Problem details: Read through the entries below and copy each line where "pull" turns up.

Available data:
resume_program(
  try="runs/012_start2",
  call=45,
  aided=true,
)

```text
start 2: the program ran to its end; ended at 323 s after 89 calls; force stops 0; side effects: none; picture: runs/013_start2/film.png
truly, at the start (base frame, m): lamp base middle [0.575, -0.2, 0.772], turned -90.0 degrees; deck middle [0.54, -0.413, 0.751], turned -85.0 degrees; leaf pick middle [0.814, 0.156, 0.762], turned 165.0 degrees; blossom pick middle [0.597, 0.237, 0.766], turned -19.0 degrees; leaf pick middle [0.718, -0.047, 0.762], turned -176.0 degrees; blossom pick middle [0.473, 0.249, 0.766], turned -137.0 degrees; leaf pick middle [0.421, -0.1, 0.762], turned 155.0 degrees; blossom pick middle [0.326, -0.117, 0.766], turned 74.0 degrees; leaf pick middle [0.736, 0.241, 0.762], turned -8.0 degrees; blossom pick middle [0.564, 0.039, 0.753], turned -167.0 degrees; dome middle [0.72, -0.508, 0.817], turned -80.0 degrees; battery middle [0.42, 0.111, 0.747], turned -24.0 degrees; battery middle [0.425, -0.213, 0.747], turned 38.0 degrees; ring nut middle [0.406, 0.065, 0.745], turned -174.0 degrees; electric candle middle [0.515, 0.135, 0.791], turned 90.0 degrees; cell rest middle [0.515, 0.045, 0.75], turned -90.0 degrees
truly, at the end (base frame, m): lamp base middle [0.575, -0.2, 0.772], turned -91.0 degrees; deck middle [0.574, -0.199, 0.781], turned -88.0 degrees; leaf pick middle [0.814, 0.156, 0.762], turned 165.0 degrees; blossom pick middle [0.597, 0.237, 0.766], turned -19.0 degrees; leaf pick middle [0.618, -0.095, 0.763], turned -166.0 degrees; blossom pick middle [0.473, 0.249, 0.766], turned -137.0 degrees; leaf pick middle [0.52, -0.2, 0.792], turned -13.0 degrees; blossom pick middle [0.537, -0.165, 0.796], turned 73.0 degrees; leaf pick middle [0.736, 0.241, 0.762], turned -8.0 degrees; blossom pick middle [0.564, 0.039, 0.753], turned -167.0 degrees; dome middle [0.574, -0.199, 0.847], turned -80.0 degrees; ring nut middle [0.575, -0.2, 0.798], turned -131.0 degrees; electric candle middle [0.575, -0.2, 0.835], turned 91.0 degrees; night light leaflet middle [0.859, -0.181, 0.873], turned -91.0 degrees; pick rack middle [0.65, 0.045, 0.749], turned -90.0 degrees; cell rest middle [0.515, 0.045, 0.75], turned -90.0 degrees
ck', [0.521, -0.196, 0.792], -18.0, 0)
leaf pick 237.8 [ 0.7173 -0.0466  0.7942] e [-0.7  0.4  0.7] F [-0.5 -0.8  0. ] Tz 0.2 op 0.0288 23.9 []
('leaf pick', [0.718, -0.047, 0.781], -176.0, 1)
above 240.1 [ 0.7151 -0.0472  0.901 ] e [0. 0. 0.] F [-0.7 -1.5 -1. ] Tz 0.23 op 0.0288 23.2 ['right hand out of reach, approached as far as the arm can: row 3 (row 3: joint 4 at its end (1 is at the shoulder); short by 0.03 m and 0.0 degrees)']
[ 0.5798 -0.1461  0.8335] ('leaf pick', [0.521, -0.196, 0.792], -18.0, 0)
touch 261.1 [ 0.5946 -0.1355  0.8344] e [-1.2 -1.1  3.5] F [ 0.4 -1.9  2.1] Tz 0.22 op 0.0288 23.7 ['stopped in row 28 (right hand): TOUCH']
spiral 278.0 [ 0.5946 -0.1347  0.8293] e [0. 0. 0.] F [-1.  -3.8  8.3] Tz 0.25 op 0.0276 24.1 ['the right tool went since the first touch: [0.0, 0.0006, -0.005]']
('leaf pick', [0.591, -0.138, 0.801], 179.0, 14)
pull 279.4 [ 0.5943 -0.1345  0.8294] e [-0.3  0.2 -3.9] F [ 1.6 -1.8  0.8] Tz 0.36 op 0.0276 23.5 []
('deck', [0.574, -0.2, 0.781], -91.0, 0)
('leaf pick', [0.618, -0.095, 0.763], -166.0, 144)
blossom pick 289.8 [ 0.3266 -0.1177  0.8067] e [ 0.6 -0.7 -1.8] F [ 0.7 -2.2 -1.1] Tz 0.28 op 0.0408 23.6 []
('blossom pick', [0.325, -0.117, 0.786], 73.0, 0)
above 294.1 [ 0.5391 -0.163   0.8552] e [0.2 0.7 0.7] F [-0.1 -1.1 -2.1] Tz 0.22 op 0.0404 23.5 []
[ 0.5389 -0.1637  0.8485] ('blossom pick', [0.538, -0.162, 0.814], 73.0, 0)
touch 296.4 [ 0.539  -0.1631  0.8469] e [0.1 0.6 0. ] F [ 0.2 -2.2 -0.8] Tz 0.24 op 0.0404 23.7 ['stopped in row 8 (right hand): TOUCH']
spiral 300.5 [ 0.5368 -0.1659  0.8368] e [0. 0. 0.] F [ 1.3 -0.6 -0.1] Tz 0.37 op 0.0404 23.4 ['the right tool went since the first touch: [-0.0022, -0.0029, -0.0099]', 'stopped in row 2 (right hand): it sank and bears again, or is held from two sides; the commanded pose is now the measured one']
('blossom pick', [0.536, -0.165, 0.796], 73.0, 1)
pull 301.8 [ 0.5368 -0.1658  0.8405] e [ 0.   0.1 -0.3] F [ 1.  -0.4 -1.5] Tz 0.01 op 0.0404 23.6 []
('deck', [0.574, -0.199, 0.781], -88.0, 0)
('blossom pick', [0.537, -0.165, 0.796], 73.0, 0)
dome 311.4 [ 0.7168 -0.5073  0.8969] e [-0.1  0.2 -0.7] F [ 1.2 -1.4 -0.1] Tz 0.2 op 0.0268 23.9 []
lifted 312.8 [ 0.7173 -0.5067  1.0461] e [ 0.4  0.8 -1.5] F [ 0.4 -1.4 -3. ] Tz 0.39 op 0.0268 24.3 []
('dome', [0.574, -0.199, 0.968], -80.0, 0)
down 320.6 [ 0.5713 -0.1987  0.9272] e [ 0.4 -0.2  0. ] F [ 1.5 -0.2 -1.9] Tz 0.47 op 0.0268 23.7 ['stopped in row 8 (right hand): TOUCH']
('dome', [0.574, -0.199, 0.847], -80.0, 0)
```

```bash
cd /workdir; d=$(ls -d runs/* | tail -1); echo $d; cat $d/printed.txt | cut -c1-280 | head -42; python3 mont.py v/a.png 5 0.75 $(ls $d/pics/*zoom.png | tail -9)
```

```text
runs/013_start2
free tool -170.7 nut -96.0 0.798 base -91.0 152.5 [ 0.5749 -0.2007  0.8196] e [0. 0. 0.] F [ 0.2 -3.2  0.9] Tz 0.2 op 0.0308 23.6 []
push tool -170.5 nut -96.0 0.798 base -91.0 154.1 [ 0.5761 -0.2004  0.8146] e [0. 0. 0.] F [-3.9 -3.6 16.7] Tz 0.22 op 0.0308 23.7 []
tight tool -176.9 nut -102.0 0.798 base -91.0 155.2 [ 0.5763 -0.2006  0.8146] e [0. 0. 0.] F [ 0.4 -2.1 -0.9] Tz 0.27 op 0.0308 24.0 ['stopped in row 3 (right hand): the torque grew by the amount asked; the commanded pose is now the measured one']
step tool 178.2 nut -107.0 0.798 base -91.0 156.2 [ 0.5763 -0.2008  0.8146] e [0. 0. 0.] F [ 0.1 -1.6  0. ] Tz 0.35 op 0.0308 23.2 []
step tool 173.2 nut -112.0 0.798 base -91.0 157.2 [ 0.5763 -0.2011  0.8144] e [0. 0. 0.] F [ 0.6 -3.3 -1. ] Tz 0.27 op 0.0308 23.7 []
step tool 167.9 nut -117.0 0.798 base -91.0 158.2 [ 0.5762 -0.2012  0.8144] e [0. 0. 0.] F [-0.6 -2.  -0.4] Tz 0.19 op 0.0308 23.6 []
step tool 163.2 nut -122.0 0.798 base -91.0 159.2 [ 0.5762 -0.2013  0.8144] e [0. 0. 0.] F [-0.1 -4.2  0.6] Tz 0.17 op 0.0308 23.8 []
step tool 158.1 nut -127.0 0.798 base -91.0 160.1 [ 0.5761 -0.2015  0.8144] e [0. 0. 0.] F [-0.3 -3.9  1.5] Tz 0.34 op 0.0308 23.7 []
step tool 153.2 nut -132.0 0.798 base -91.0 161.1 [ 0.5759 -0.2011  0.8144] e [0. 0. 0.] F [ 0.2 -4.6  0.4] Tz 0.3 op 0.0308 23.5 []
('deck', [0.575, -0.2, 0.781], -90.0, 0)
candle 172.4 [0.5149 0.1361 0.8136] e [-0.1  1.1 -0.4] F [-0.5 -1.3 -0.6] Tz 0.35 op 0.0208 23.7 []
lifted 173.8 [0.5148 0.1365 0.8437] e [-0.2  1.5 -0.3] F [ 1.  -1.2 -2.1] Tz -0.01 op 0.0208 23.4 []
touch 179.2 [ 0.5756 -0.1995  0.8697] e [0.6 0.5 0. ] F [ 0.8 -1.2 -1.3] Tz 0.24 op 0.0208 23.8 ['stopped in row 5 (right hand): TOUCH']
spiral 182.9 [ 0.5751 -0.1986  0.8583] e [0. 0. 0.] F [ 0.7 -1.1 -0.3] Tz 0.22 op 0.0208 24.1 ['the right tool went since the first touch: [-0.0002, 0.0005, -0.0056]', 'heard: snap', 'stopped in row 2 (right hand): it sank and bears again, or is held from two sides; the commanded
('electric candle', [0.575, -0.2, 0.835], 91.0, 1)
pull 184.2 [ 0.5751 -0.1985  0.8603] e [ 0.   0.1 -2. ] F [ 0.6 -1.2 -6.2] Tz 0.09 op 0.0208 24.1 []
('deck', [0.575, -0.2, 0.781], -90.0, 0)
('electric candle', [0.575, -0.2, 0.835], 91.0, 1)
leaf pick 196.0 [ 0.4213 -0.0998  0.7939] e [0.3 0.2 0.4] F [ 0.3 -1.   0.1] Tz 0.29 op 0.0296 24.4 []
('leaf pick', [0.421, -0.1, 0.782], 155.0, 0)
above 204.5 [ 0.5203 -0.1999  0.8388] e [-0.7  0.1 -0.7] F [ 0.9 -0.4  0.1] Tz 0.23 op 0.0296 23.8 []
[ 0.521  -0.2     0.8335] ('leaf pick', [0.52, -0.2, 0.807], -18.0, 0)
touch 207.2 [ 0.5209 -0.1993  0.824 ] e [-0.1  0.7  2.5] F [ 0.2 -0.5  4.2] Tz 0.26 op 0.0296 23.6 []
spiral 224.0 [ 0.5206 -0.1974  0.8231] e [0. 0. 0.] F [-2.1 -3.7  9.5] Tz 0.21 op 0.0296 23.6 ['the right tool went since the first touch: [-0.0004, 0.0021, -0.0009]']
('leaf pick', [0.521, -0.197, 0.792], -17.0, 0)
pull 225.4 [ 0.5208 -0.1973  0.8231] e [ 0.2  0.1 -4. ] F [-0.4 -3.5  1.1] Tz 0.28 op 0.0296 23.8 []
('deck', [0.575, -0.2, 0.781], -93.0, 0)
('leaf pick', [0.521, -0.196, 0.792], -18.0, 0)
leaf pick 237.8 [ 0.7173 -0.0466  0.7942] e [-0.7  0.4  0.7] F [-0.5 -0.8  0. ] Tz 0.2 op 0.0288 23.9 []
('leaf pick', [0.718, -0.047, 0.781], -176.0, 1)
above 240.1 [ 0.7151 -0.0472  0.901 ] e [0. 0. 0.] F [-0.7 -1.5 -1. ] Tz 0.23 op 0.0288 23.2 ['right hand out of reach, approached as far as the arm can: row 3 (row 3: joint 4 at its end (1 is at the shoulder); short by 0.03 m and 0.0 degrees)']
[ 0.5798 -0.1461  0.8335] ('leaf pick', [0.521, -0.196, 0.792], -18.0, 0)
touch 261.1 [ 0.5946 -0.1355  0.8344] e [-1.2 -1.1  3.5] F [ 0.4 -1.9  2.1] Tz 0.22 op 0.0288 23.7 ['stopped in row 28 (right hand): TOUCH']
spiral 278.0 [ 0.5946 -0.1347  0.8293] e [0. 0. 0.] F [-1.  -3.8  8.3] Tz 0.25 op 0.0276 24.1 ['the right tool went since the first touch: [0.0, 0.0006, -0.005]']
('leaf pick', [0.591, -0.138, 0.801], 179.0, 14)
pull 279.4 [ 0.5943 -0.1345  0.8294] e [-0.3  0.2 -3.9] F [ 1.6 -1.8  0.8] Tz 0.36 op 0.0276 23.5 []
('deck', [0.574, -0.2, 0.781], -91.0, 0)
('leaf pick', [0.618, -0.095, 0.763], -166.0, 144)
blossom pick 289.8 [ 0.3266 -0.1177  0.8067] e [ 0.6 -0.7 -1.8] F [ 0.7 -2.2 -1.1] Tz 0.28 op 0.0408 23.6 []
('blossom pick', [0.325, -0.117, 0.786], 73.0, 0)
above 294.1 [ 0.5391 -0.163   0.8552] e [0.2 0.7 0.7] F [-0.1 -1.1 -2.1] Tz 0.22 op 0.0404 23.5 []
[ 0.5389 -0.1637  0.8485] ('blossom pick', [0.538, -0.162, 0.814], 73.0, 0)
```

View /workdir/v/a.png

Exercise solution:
pull 279.4 [ 0.5943 -0.1345  0.8294] e [-0.3  0.2 -3.9] F [ 1.6 -1.8  0.8] Tz 0.36 op 0.0276 23.5 []
pull 301.8 [ 0.5368 -0.1658  0.8405] e [ 0.   0.1 -0.3] F [ 1.  -0.4 -1.5] Tz 0.01 op 0.0404 23.6 []
pull 184.2 [ 0.5751 -0.1985  0.8603] e [ 0.   0.1 -2. ] F [ 0.6 -1.2 -6.2] Tz 0.09 op 0.0208 24.1 []
pull 225.4 [ 0.5208 -0.1973  0.8231] e [ 0.2  0.1 -4. ] F [-0.4 -3.5  1.1] Tz 0.28 op 0.0296 23.8 []
pull 279.4 [ 0.5943 -0.1345  0.8294] e [-0.3  0.2 -3.9] F [ 1.6 -1.8  0.8] Tz 0.36 op 0.0276 23.5 []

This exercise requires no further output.